Peter HENISCH (Archivbild)
Literatur

„Jahrhundertroman“: Die Sucht nach dem Buch

Dank eines Kunstgriffs lässt Peter Henisch Schriftsteller aus längst vergangenen Tagen wiederauferstehen. Ein Plädoyer für das Lesen.

Dieser Titel lässt aufhorchen: „Der Jahrhundertroman“, das kann zweierlei implizieren. Entweder will er andeuten, dass es sich um ein „Jahrhundertwerk“ handelt, das eine herausragende Stellung in der kontemporären Literatur einnimmt und für sich beansprucht, ganz oben zu rangieren, oder der Roman beschreibt die Zeitspanne eines Jahrhunderts. Zweiteres ist der Fall. Nicht Henisch legt den „Jahrhundertroman“ im Übrigen vor, sondern er macht ihn zu einem Projekt seines Protagonisten, eines älteren Herrn namens Roch.
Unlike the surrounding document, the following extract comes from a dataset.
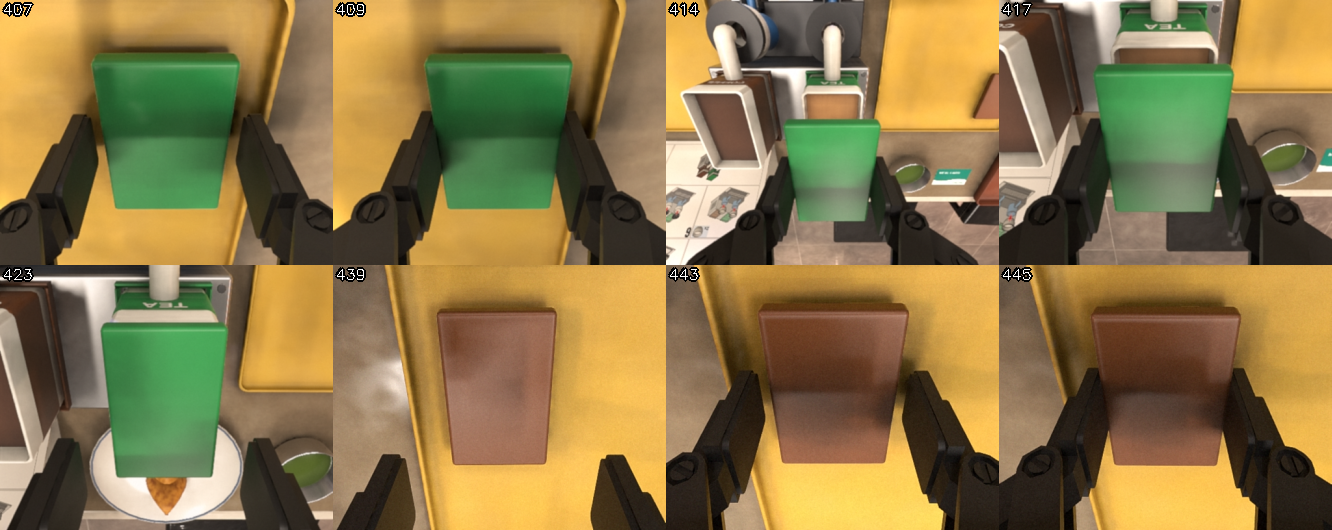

Der Gedanke, dass Roch so etwas wie das Alter Ego von Henisch ist, drängt sich auf, ist aber mit keinem Wort gesagt. Enthält nicht jedes literarische Werk auch viel Eigenes, Autobiografisches?

Es stellt sich zuerst die Frage nach dem Weshalb. Was hat Roch – Henisch? – dazu bewegt, ein solches Projekt, das von Natur aus nicht ganz unproblematisch ist – „Es gab auch Probleme, die, wie er betonte, im Wesen des Projekts lagen“ –, in Angriff zu nehmen? Immerhin habe es mehrere Anläufe gebraucht, und davon, dass Roch nun am Ziel angelangt sei, kann nicht die Rede sein. Die Antwort auf die oben gestellte Frage ist „Nostalgie“. Es ist die Sehnsucht nach einer verlorenen Ära, in der „Literatur noch etwas bedeutet hat“ und „die jungen Menschen literatursüchtig waren“, die ihn zu seinem Jahrhundertprojekt angetrieben hat. Diese goldenen Zeiten – das 20. Jahrhundert – seien nun vorbei. Jetzt lebe man in „Fast-Food-Zeiten“, in denen „ein Satz über mehr als zwei Zeilen, ein Satz mit mehr als bloß Satzgegenstand und Satzaussage“, die Menschen überfordere. In langen Sätzen zu sprechen oder gar zu schreiben sei heutzutage schon ein „Anachronismus“, resümiert Roch in einem der Gespräche Lisa gegenüber, jener jungen Frau, die ihn bei der Vollendung seines Projekts unterstützen soll.